Hellbrügge conobbe a Francoforte la scuola Montessori, dapprima con una certa riluttanza, perché il metodo era considerato “superato”, rimanendo invece colpito dal livello di scambi e di autonomia dei bambini e, con la collaborazione di Margarete Aurin, diede inizio all’esperienza con un gruppo di venti bambini più altri cinque con difficoltà differenti. Il massimo di eterogeneità possibile favorisce lo sviluppo: così come per l’età, dai tre ai sei anni, così i bambini con difficoltà: erano un sordo, un cieco, un down, uno autistico e uno spastico. Quest’ultimo, di cinque anni, si muoveva solo strisciando. Osservammo che, giunto a scuola accompagnato dalla madre, lentamente si spogliava da solo senza aiuto, anche se con fatica (la madre non interveniva, come consigliato dall’insegnante), salvo appendere il cappotto poiché non arrivava all’attaccapanni. Per entrare poi nella sua classe, una corda appesa alla maniglia gli consentiva di aprire la porta. La maestra lo salutava, i suoi compagni anche. Lui conosceva tutte le posizioni dei materiali predisposti, in modo da poter operare da solo con essi.

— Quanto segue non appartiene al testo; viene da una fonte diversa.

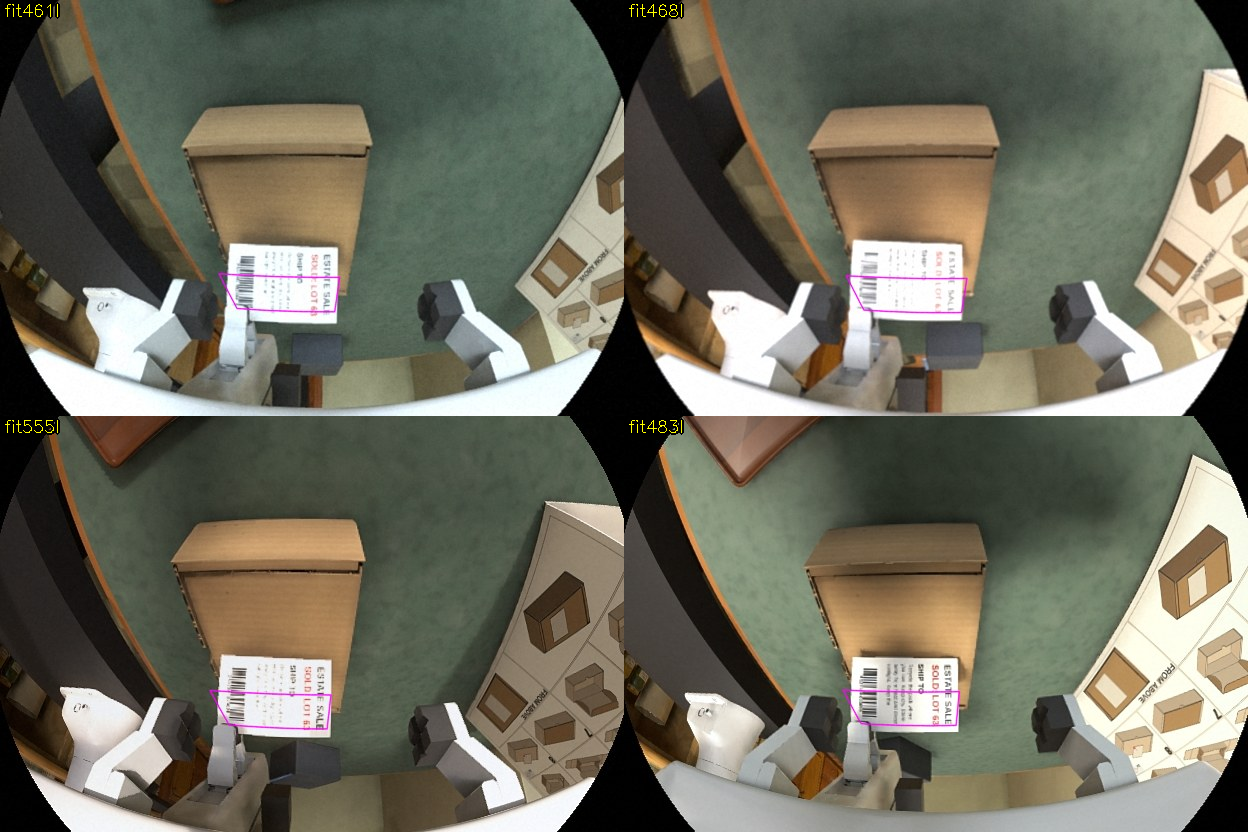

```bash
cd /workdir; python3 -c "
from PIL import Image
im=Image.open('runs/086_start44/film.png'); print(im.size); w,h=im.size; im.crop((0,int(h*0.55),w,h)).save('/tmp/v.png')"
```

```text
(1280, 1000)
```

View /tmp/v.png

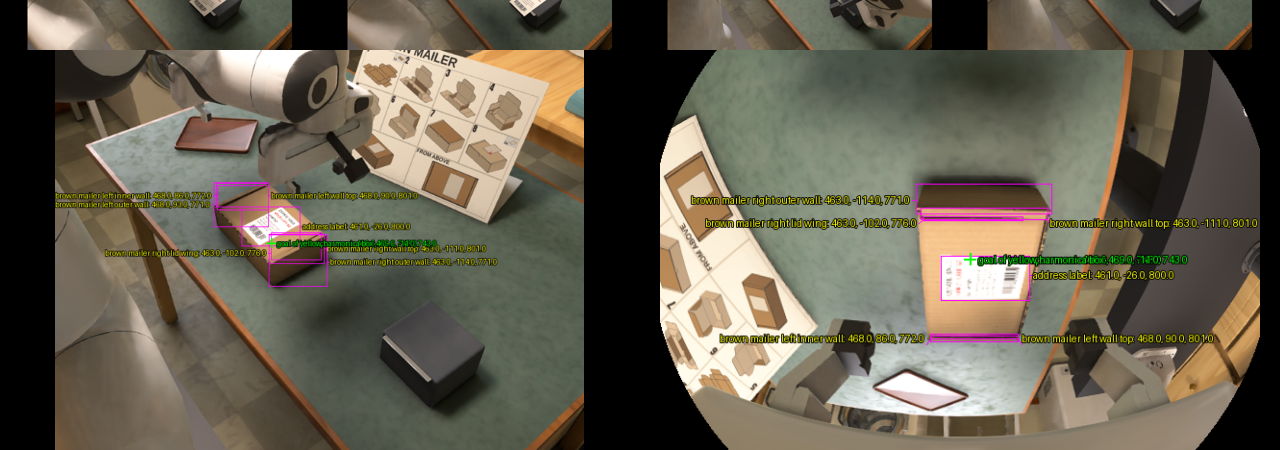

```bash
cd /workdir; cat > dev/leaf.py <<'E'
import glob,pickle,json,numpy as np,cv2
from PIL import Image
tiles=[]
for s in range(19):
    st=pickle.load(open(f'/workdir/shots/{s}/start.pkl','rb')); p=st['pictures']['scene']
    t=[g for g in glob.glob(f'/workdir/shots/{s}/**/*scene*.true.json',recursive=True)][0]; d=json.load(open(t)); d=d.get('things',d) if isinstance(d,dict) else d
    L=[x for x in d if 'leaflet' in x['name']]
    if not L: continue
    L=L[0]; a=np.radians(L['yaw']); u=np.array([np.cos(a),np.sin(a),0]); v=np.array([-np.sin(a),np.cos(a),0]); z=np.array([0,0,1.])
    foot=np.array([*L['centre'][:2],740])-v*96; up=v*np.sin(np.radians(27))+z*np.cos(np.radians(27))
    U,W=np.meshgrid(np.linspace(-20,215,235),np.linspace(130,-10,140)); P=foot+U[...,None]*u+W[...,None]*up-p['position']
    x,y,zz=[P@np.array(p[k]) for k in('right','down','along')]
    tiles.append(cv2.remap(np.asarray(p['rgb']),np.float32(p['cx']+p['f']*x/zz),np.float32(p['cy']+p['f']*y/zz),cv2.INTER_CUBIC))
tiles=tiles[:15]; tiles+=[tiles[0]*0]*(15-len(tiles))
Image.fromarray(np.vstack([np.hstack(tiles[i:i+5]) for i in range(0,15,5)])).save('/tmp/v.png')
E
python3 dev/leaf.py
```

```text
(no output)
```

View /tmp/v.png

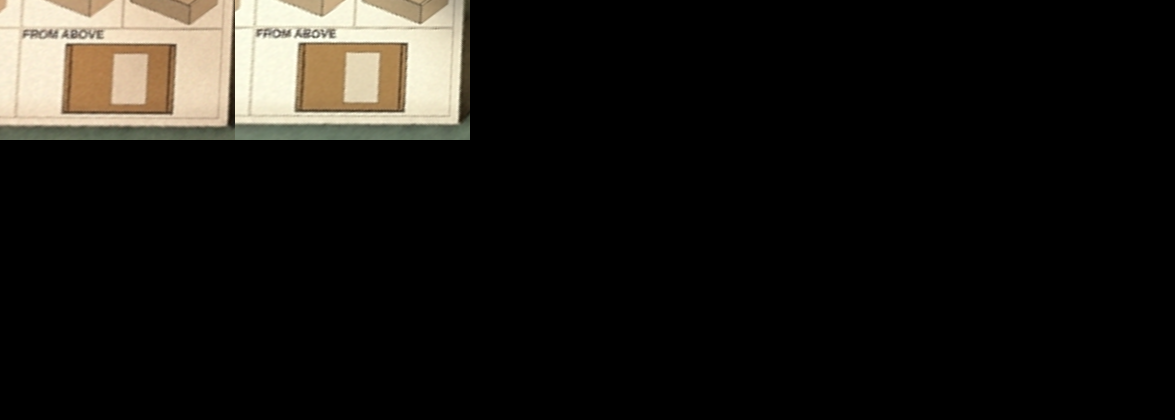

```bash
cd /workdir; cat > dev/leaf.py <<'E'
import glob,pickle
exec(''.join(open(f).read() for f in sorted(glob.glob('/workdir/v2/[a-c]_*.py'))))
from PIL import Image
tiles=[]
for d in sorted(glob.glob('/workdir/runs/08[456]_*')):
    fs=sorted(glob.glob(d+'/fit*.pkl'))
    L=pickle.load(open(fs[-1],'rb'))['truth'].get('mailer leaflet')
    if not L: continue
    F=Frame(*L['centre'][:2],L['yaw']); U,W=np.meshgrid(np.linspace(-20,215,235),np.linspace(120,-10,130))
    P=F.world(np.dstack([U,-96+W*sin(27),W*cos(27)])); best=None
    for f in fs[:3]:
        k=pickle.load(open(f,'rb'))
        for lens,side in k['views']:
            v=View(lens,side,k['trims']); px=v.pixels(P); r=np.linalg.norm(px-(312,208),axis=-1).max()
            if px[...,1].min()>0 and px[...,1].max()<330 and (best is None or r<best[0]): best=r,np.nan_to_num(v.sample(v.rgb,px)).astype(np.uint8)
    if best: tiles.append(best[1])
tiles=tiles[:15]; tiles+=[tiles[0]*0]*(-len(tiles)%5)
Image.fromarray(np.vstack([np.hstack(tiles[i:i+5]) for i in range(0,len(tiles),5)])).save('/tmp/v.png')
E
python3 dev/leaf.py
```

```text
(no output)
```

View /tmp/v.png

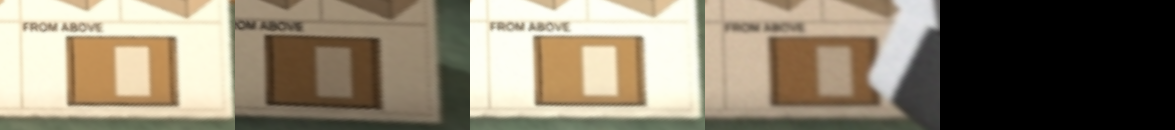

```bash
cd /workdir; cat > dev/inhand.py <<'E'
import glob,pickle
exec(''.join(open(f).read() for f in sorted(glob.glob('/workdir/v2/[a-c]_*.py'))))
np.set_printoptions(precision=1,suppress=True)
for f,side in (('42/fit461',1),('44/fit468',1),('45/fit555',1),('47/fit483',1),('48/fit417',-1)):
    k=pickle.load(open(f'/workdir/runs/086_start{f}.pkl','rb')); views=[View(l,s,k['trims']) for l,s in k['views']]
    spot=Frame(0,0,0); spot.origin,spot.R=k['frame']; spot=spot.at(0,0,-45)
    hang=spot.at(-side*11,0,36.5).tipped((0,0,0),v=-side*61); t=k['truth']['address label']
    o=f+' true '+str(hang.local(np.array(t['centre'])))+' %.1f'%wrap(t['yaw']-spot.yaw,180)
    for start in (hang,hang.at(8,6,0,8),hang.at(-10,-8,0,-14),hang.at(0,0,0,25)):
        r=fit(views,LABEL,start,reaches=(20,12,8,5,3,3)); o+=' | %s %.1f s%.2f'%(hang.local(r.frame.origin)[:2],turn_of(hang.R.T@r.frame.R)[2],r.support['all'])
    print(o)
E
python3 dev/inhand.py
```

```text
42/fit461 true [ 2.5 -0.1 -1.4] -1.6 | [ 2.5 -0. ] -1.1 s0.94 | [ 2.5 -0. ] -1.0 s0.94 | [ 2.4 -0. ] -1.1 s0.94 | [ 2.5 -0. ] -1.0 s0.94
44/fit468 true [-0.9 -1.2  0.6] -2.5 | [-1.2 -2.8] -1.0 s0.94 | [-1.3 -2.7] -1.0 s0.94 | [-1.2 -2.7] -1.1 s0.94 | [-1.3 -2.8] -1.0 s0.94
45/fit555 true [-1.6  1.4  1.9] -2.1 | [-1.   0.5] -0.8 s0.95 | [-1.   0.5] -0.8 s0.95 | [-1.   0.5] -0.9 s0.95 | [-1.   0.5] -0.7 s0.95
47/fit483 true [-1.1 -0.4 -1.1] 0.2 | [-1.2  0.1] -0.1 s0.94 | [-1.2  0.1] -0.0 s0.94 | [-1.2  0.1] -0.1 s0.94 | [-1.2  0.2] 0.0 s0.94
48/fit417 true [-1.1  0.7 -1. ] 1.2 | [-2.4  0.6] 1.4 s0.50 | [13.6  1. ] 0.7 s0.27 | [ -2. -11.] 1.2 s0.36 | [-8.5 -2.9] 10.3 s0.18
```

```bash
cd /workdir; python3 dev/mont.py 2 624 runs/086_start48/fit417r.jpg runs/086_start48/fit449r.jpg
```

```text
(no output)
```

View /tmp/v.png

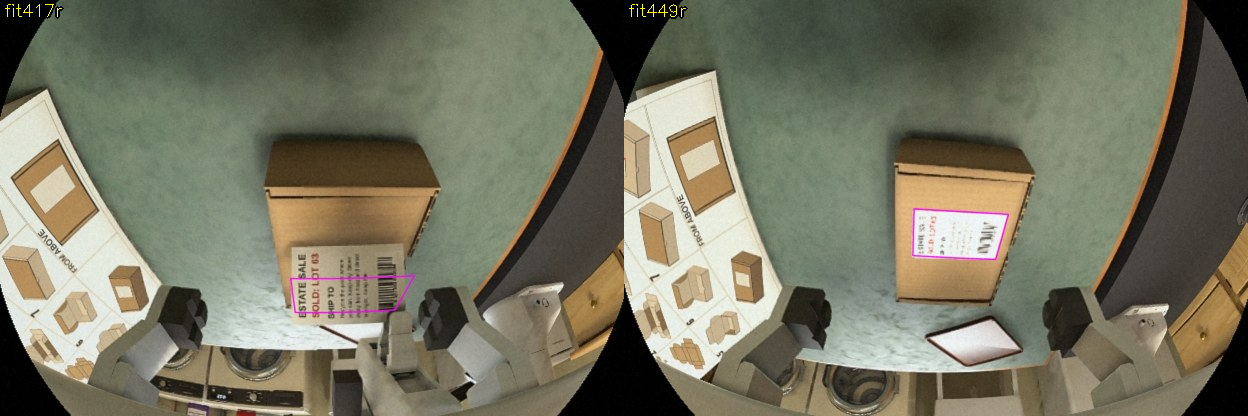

L’idea era quella di predisporre tutti gli aiuti indiretti che consentissero al bambino un’autonomia, senza l’aiuto diretto da parte degli altri. Anziché appendere l’asciugamano ad altezza dell’adulto, basta infatti predisporlo all’altezza adeguata per consentire l’autonomia».
È importante rilevare che l’ambiente montessoriano è concepito su misura del bambino: l’ambiente costruito su misura degli adulti presenta infatti barriere per l’accessibilità e l’agibilità dei bambini. Così anche la logica dell’abbattimento delle barriere architettoniche e dell’uso di ausili è proprio quella di porre la persona con disabilità in condizioni di non dipendere dall’altro, di agire autonomamente, per quanto possibile, di “fare da sola”.
«Sì, è proprio questa la linea forte che guida tutte le scuole montessoriane, dal nido alla scuola elementare, dove tutto è ad altezza adeguata per dare la possibilità ai bambini di fare da soli. C’è una cura assoluta dell’ordine, funzionale alle capacità del bambino, anche per chi ha difficoltà. Ricordo in questo senso Lina Mannucci, che lavorò per molti anni con Adriano Milani Comparetti presso il Centro “Anna Torrigiani” di Firenze, dove operavano secondo lo stesso principio di favorire l’autonomia del bambino con difficoltà.
Diritto a fare da sé e non giudizio, sono due punti fondamentali che impediscono che nel gruppo, nella classe, nella scuola si sviluppi il pietismo, la protezione del “poverino” che dev’essere aiutato. Ogni intervento non necessario è come tagliare le ali; Maria Montessori affermava: “Ogni aiuto inutile è un arresto dello sviluppo”.
Alla scuola di Monaco di cui ho parlato, dove vi sono studenti dai tre ai diciotto anni, osservammo in una classe di ragazzi già grandi – diciassette anni – una ragazza con difficoltà di comunicazione, di linguaggio, che per parlare impiegava un tempo molto lungo, diversi minuti per dire una frase. Ciò che mi ha colpito è stata la pazienza e l’attenzione dei compagni per ciò che lei, con fatica e sforzo, stava esprimendo.
Anche la famiglia ha tutta un’altra vita se riconosce che il proprio figlio, pure avendo qualcosa di meno rispetto a un ideale di “normalità” (del tutto relativo), ha altre risorse e capacità grandi, sociali, affettive».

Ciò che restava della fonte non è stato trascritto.